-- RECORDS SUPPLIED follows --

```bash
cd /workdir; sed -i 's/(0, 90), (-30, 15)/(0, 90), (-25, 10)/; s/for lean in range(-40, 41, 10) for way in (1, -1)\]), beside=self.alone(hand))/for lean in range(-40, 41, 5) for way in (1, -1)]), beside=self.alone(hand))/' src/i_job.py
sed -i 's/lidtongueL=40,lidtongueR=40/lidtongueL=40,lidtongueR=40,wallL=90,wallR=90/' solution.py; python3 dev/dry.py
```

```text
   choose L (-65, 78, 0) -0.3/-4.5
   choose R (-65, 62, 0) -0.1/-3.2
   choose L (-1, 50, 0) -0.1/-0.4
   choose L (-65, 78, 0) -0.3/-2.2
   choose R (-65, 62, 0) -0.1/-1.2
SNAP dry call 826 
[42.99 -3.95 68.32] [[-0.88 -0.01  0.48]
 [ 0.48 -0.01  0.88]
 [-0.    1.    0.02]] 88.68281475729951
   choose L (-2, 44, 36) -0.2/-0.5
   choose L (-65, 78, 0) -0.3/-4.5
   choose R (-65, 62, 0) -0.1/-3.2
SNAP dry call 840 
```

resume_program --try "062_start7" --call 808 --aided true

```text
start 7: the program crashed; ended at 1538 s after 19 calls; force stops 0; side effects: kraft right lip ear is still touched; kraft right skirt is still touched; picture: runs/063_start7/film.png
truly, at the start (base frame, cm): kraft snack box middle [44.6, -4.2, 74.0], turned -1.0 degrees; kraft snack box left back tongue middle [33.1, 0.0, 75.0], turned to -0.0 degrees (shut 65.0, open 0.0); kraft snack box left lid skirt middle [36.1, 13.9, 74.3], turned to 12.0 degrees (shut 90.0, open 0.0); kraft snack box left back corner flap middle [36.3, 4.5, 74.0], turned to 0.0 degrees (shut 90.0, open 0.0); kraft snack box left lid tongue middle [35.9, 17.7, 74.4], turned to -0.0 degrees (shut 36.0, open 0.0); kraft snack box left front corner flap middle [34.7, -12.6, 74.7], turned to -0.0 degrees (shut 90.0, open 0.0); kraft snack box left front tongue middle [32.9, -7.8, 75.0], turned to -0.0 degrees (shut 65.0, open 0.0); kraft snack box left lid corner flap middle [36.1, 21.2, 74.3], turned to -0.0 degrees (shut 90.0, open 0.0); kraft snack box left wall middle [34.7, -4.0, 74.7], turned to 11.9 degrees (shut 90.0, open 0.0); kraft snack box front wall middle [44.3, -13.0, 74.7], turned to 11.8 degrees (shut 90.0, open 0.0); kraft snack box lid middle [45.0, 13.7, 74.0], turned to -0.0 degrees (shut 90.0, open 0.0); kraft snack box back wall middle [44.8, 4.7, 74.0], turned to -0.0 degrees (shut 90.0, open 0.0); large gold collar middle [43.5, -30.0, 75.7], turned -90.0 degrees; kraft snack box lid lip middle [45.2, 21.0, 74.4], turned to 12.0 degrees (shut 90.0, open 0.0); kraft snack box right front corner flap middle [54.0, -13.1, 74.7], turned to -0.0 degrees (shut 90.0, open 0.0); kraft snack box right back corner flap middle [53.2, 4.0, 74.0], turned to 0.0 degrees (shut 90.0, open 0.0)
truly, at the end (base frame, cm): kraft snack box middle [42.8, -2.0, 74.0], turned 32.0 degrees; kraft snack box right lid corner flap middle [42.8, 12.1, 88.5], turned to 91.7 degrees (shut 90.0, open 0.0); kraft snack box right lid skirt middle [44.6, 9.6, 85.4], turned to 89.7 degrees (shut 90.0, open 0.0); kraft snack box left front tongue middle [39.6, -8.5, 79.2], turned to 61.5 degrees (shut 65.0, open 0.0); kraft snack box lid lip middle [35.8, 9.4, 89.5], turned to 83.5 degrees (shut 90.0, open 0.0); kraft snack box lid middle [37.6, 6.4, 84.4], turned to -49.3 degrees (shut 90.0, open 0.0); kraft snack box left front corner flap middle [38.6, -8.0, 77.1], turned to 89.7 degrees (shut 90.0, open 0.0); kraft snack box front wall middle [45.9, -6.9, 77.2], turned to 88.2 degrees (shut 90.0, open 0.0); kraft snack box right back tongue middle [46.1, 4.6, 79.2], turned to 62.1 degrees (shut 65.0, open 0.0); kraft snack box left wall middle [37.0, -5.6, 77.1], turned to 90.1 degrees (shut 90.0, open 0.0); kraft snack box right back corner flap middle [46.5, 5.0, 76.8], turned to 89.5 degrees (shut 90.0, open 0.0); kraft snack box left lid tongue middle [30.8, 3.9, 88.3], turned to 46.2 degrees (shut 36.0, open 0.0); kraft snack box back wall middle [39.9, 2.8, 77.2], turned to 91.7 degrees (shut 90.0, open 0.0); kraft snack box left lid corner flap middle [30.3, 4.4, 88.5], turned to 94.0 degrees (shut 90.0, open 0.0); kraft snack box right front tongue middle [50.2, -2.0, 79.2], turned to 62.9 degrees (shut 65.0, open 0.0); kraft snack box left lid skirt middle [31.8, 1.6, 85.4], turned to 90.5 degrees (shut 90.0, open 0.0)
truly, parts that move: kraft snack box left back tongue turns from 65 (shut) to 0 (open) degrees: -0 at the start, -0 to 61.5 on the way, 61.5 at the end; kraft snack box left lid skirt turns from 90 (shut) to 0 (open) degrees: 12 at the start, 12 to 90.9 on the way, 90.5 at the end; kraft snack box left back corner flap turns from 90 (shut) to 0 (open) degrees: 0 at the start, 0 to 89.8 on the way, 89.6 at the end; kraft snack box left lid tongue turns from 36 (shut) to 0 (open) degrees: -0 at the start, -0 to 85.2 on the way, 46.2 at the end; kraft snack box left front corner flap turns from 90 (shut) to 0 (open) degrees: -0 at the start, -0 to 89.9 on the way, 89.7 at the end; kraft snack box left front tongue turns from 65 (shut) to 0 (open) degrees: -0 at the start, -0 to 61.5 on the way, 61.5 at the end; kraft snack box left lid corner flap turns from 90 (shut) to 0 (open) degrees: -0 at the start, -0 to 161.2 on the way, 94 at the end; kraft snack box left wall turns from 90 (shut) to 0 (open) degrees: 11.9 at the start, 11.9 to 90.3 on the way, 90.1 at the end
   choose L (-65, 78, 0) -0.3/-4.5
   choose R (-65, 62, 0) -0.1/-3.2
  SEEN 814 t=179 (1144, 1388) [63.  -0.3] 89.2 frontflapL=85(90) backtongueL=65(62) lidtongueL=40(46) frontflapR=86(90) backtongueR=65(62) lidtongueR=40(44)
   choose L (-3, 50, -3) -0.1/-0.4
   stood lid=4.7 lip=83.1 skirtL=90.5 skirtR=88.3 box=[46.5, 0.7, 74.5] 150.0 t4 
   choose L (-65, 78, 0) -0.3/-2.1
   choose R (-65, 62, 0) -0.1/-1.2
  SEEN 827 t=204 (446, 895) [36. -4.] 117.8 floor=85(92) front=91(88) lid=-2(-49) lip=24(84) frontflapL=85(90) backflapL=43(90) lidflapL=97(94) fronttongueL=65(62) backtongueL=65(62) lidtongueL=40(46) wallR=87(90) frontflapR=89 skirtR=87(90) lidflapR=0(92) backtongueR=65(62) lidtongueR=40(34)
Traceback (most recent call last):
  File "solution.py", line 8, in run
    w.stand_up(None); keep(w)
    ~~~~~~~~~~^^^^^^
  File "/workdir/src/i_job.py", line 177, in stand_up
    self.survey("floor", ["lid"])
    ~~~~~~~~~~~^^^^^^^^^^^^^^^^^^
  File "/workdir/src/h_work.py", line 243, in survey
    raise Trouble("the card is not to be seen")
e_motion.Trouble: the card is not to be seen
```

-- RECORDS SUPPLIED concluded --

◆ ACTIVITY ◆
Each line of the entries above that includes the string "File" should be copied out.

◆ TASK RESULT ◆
  File "solution.py", line 8, in run
  File "/workdir/src/i_job.py", line 177, in stand_up
  File "/workdir/src/h_work.py", line 243, in survey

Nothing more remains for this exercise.